Russia used to be the big bear in Central Asia. Xi Jinping’s Belt & Road will give Beijing that advantage. In South China Sea, Russia has unquestioningly accepted the Chinese point of view, even conducting naval drills with China after the Tribunal judgment. In fact, Russia is making no attempt to balance its China tilt. It could, for instance, open a channel with the Japanese, but refuses to do so. The India relationship is actually its only balance in Asia. In BRICS, India, Russia and Brazil could balance out Chinese power – but that ain’t happening.
India is conscious of this, and has gone to great lengths to protect the special quality of the Russia relationship. Moscow, as Indians say, is still the first phone-call India makes in a crisis. Some in Moscow and some in New Delhi will say that India has been unfaithful too, by cosying up to the Americans and this is the natural consequence of Indian strategic promiscuity. But since the end of the Cold War, Moscow and Washington have deepened their relationship in ways that India and the US really cannot match.
Until Washington took the ill-advised step of pushing NATO’s borders eastwards towards Ukraine, prompting Russia to go into Crimea and Ukraine. From there on, the US-Russia relationship has been in free-fall. It has had the greatest impact on India’s security interests. India is collateral damage.
India held its nose and refused to condemn Russia’s invasion of Crimea or its actions in Ukraine, recognising Russian interests in this area, though it’s a replay of the time when, several decades ago, India had stayed silent during the Soviet invasion of Afghanistan. Even on Syria, India hews more closely to the Russian position than US’s. It’s certainly better than handing out weapons to any bad guy who does not like Assad.

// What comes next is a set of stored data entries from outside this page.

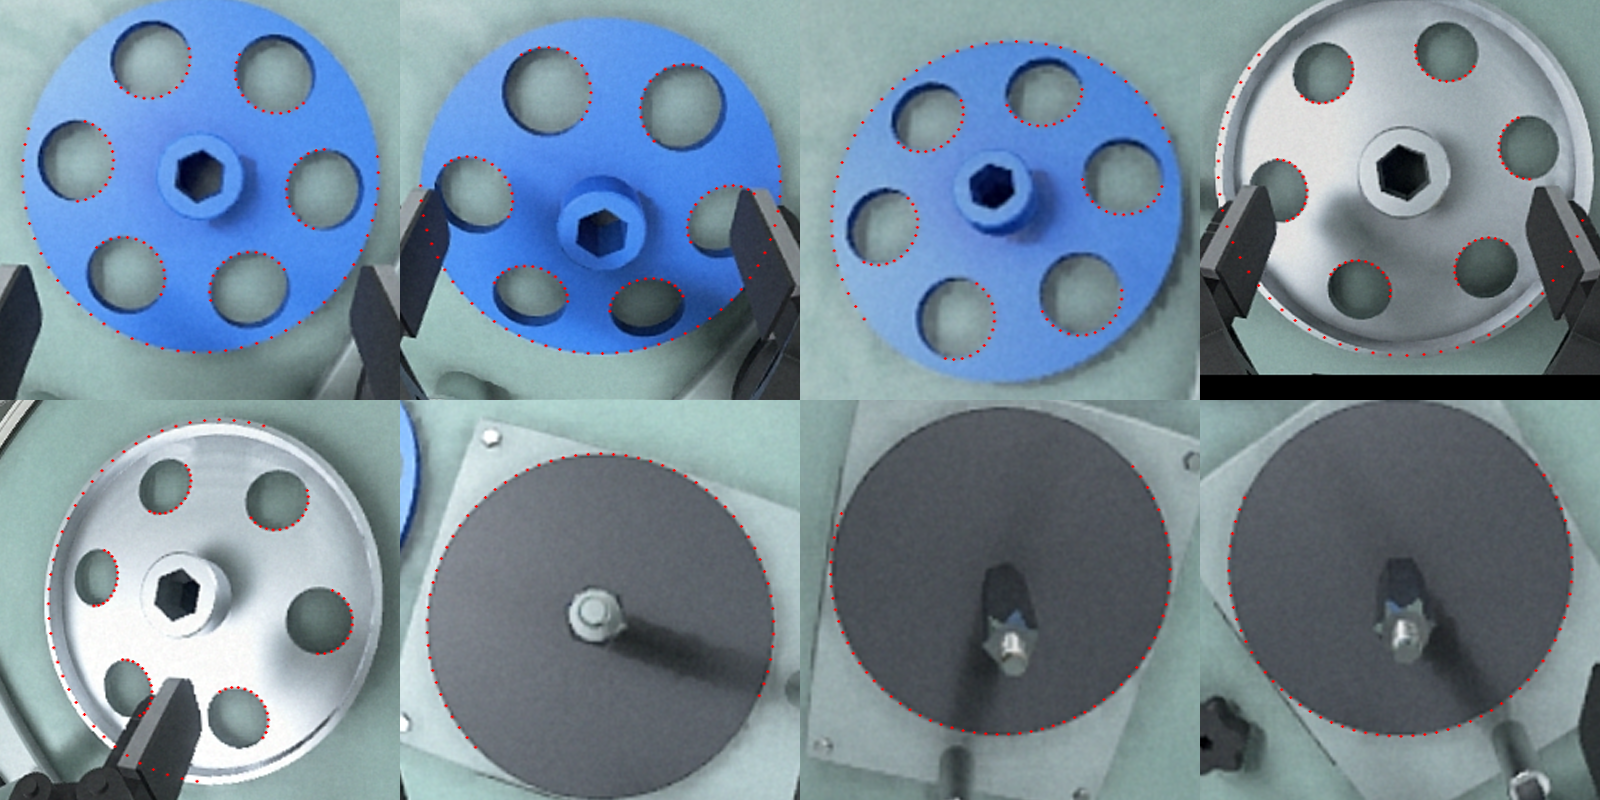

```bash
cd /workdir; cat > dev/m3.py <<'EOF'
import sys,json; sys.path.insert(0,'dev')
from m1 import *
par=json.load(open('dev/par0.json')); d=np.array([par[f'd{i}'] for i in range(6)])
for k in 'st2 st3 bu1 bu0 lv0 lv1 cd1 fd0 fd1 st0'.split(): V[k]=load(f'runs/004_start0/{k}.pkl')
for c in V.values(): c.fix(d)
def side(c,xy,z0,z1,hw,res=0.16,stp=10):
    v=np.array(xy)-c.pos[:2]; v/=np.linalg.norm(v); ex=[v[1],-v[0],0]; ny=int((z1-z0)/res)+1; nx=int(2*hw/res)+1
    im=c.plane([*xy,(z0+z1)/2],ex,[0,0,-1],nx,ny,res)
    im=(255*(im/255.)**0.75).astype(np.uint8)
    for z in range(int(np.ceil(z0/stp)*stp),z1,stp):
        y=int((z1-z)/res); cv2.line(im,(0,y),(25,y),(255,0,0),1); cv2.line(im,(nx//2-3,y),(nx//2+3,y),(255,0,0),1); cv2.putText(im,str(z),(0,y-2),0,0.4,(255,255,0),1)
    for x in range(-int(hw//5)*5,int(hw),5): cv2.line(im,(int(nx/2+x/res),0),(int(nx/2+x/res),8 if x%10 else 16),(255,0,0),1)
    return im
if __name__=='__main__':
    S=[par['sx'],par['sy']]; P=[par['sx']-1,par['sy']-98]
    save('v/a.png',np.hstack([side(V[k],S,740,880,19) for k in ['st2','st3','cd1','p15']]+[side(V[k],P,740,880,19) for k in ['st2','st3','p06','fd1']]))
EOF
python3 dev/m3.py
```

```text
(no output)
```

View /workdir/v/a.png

So why is Russia in Pakistan again? First, it’s looking for another market for its weapons, three helicopters to Pakistan being only a start. Second, it would be snatching a US ally to its side. Third, Pakistan is a sub-set of its China exposure. Fourth, it has swallowed the Pakistani pup that IS is the real threat in Afghanistan, not Taliban.
India has no choice but to keep a steady hand on this relationship, diversify it to the extent possible, hopefully without making silly comparisons between Modi and Putin. If US is indeed a stronger friend of India today, New Delhi should lobby more forcefully with Washington that it needs to find a way to repair its Moscow relationship, to prevent the balance of power from getting hopelessly skewed. Hillary Clinton, unfortunately, looks set to continue Obama’s ill-judged Russia policy.
But once in a while, it’s a sweet feeling, knowing that when Indian troops crossed the LoC to strike terror camps in PoK, Russian and Pakistani troops were playing counterterror games in Pakistan.